A sensação de um descompasso temporal, onde o futuro parece ter chegado “ontem”, não é mais um privilégio da idade. Jovens e idosos compartilham hoje a ansiedade de um mundo em constante e vertiginosa transformação. Ferramentas aprendidas em poucos anos podem se tornar obsoletas, identidades profissionais se constroem em terrenos tecnológicos instáveis e a pressão por atualização é uma constante para todos.
Essa é a percepção de Paulo Nassar, professor titular da Escola de Comunicações e Artes da USP, que, ao se aproximar da aposentadoria institucional aos 75 anos, observa de perto a dinâmica entre gerações na universidade. Ele convive diariamente com graduandos, mestrandos e doutorandos, testemunhando a formação de novas mentes em um cenário de mudanças aceleradas. Essa vivência, entre o início de trajetórias e décadas de vida acadêmica, o leva a refletir sobre três conceitos-chave para entender a experiência contemporânea do tempo: velhice, obsolescência e longevidade.
As Três Dimensões do Tempo: Velhice, Obsolescência e Longevidade
A velhice, primeiramente, é uma condição intrínseca ao ser humano. Ela se manifesta no corpo que carrega as marcas do tempo, na memória que acumula saberes e na consciência da finitude da vida. Em muitas culturas tradicionais, os mais velhos eram pilares de autoridade simbólica, guardiões de histórias e rituais que asseguravam a continuidade da experiência coletiva.
Já a obsolescência opera em uma lógica distinta, não biológica, mas técnica e econômica. Um objeto é considerado obsoleto quando sua funcionalidade dentro de um sistema tecnológico se esgota ou quando é substituído por algo mais eficiente. No século XX, a indústria incorporou a obsolescência programada, criando bens com vida útil limitada. Hoje, essa lógica transcende os objetos, atingindo conhecimentos, linguagens e práticas sociais, estabelecendo um ritmo cultural em que a humanidade vive mais, mas as coisas duram menos.
Nesse cenário, emerge a ideia de longevidade. Diferente da velhice e da obsolescência, a longevidade não se refere apenas à duração de algo, mas à sua capacidade de manter-se relevante e significativo ao longo do tempo.

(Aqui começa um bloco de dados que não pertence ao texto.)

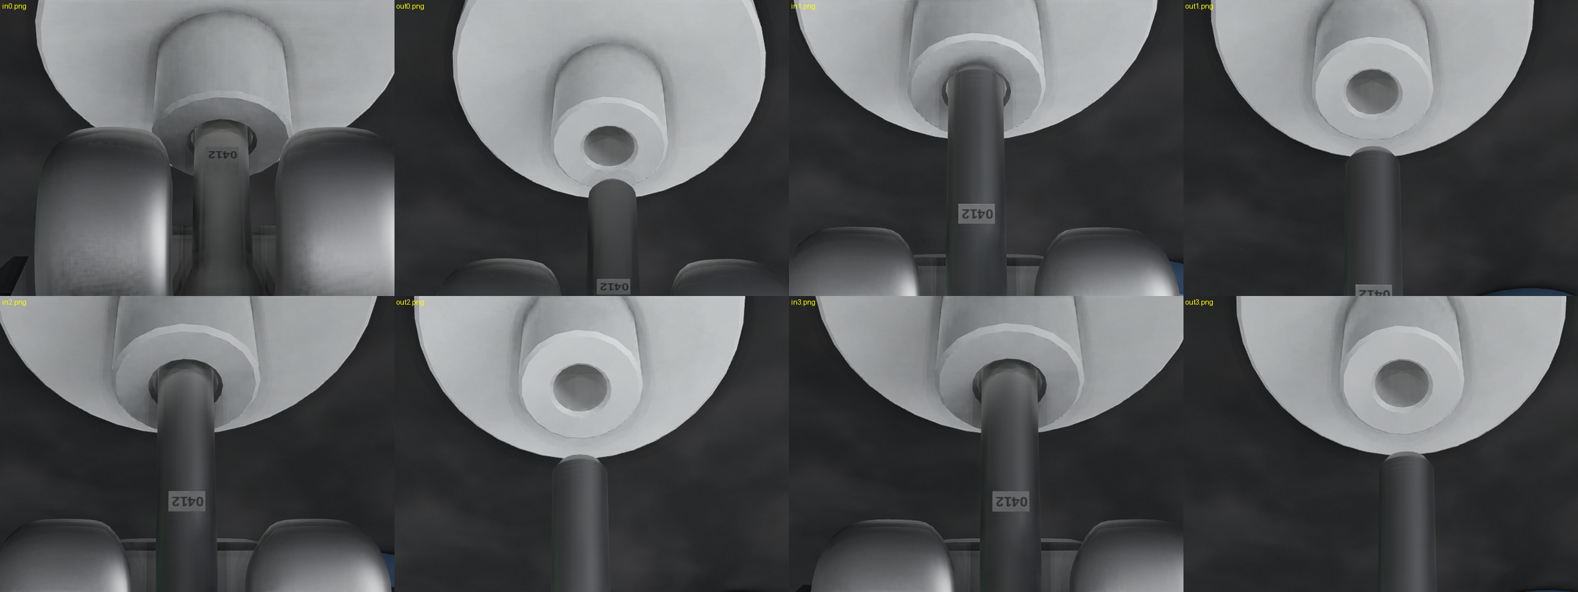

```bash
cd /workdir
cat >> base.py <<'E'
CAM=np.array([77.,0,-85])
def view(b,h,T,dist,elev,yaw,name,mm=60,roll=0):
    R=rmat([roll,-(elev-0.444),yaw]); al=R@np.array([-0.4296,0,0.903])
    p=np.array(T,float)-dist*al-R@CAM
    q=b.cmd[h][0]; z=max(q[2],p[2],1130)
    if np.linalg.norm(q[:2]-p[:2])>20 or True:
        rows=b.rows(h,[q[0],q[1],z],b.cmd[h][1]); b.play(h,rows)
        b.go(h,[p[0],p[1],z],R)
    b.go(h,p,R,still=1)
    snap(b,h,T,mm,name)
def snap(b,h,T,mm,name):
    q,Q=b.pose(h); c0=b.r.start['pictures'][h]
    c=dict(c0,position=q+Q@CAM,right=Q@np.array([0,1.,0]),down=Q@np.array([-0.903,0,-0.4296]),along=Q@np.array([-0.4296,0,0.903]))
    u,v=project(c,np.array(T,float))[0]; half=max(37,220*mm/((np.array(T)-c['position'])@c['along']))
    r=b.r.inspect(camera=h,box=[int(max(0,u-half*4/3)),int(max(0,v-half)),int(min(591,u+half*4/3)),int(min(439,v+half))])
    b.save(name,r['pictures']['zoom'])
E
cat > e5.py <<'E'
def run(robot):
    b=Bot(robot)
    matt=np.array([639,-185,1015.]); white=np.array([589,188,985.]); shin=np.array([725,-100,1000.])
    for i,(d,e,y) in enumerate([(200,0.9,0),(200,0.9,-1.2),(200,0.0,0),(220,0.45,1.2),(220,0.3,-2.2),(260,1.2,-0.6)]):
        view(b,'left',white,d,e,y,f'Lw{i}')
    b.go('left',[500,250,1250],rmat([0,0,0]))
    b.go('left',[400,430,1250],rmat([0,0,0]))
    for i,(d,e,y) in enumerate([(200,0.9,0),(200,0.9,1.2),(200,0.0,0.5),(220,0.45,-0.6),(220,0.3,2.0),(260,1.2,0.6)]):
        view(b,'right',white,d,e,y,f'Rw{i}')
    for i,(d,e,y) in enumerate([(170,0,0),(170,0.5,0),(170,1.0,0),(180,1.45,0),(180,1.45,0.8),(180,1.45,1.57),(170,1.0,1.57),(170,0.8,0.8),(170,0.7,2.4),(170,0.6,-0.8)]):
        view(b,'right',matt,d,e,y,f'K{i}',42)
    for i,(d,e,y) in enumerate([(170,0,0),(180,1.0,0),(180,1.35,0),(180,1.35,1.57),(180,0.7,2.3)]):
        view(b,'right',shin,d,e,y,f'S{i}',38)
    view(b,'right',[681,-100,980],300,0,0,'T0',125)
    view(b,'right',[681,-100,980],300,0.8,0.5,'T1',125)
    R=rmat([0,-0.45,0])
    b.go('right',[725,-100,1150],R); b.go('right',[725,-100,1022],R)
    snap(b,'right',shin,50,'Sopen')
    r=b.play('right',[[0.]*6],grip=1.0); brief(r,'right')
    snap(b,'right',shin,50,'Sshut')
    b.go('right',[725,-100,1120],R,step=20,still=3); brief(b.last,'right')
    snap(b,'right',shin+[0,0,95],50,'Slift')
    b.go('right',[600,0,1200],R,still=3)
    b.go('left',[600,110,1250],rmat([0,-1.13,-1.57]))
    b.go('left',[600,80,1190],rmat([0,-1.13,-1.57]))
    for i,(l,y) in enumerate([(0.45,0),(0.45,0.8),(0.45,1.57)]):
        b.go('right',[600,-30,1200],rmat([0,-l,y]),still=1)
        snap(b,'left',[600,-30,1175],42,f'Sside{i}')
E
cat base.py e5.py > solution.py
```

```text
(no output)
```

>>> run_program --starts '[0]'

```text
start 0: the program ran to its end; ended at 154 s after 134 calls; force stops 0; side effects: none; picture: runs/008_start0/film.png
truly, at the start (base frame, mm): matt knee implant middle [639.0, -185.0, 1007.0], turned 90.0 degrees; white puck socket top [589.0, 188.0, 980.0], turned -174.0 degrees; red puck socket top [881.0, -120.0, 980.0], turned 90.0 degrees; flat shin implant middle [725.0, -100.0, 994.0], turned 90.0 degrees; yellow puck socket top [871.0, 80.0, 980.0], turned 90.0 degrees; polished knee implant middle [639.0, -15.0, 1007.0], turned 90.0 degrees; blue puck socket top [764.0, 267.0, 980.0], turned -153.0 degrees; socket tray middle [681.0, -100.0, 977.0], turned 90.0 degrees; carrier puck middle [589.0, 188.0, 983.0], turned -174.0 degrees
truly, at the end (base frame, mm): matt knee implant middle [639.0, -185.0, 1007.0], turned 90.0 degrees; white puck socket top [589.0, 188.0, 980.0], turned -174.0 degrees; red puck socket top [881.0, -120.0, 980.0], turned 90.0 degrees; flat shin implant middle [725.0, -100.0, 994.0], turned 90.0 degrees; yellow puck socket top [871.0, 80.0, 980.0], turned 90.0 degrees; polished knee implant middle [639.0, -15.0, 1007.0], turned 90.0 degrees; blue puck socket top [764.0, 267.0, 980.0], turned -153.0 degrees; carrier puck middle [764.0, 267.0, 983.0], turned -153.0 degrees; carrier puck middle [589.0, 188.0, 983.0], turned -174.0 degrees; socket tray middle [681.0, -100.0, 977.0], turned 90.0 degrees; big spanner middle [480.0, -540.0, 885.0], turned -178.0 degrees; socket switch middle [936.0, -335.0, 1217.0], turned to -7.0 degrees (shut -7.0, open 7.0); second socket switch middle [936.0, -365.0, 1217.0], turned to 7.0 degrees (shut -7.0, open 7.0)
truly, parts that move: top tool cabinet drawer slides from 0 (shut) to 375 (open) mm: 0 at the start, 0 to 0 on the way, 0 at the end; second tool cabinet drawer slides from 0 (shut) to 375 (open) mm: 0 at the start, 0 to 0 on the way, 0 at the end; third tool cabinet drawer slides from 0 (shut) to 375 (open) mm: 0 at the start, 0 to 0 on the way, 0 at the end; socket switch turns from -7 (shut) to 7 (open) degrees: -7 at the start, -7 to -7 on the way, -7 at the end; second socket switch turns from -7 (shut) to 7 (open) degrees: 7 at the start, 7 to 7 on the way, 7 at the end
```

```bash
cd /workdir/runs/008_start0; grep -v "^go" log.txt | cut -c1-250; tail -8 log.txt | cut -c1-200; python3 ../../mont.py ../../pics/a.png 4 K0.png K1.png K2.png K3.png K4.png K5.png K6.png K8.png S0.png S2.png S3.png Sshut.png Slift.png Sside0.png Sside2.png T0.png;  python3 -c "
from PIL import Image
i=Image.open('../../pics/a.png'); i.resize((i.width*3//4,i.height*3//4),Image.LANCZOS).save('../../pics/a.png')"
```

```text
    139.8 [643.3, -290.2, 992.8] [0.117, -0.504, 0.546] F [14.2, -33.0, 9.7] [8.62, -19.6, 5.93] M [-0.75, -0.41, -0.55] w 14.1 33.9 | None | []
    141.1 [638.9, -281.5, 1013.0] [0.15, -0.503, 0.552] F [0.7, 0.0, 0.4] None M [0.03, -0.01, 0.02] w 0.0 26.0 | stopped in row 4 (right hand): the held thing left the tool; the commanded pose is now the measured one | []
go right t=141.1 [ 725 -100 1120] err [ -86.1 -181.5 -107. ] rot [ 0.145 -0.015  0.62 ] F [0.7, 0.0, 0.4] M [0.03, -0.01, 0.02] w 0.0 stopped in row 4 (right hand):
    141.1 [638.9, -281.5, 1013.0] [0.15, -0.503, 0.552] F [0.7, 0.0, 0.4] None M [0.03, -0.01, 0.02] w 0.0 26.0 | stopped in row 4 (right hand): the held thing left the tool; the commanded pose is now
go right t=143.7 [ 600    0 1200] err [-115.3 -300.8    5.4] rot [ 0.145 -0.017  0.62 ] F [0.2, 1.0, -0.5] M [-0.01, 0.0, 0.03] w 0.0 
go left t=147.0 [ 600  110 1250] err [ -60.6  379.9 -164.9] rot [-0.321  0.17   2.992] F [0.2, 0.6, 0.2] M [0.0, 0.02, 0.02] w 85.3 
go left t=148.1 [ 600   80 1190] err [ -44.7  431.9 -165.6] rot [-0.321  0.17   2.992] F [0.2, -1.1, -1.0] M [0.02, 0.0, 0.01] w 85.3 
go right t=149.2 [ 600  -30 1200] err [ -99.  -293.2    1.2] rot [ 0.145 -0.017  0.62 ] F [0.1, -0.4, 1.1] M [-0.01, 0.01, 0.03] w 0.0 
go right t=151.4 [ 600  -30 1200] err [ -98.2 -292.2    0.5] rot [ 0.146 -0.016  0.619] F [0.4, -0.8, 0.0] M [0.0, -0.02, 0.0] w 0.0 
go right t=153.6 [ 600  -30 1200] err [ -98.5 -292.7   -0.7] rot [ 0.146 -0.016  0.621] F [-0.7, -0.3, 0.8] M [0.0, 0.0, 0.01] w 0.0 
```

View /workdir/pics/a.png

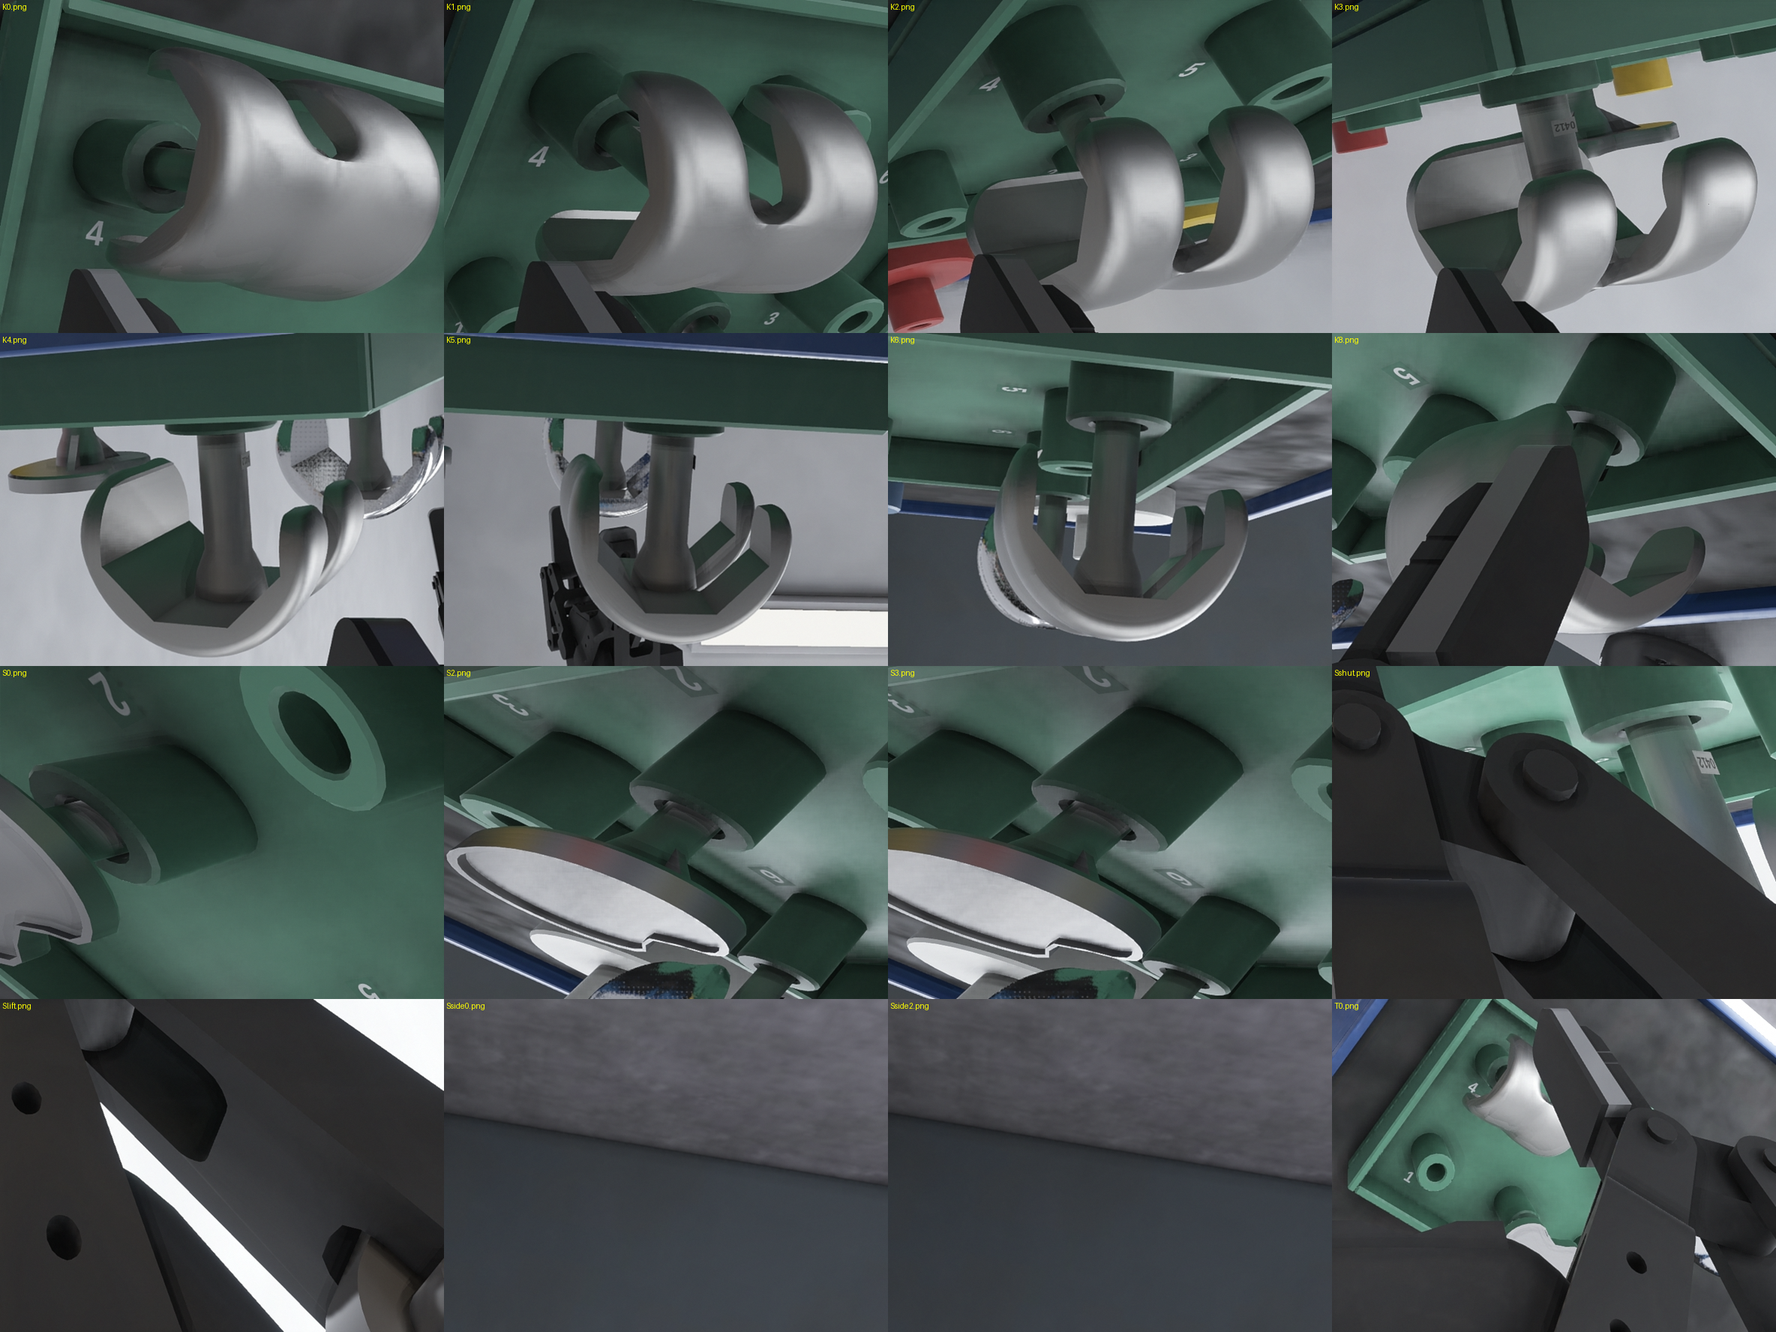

Obras literárias, instituições, rituais e conhecimentos que atravessam décadas ou séculos sem perder o sentido exemplificam a longevidade, pois conseguem dialogar continuamente com novas gerações.
Santiago e a Dignidade da Experiência
A literatura oferece um exemplo marcante dessa distinção em “O velho e o mar”, de Ernest Hemingway. O protagonista, Santiago, é um pescador cubano que, apesar da idade e da fadiga, não é obsoleto. Sua experiência, paciência e a relação quase mística com o oceano representam um saber que transcende a lógica da eficiência imediata. Ele luta por dias contra um peixe gigante e, embora retorne à praia apenas com o esqueleto da criatura, devorado por tubarões, sua dignidade e integridade humana permanecem intactas. A história de Santiago não se mede pelo resultado material, mas pela intensidade de sua jornada e sua resistência.
A Confusão Contemporânea e a Aceleração Digital
A sociedade contemporânea frequentemente confunde velhice com obsolescência. Descartamos rapidamente objetos, saberes e até pessoas, sem reconhecer o valor simbólico e a experiência acumulada que possuem. Essa confusão é agravada pela aceleração tecnológica que atinge todas as idades: jovens programadores veem linguagens desaparecerem, e profissionais recém-formados precisam de aprendizado contínuo. A promessa de uma juventude eterna convive com a ansiedade de se tornar rapidamente ultrapassado.
O Papel da Universidade na Preservação do Sentido
Nesse contexto, a universidade desempenha um papel crucial. Instituições como a USP são espaços dedicados a cultivar conhecimentos de longa duração. A ciência, a filosofia, a literatura e as humanidades produzem interpretações do mundo que não se esgotam na lógica da atualização tecnológica. Elas preservam aquilo que a velocidade tende a apagar: a memória, o contexto e a capacidade de refletir sobre a própria experiência histórica.
A tensão entre o tempo biológico das vidas humanas, o tempo acelerado das tecnologias e o tempo longo da cultura define a experiência contemporânea. Velhice é atravessar o tempo do corpo e da memória; obsolescência é perder lugar em um sistema técnico; longevidade é continuar produzindo sentido. Nassar conclui que essas dimensões não são opostas, mas coexistem, e a questão fundamental é, afinal, o que merece durar.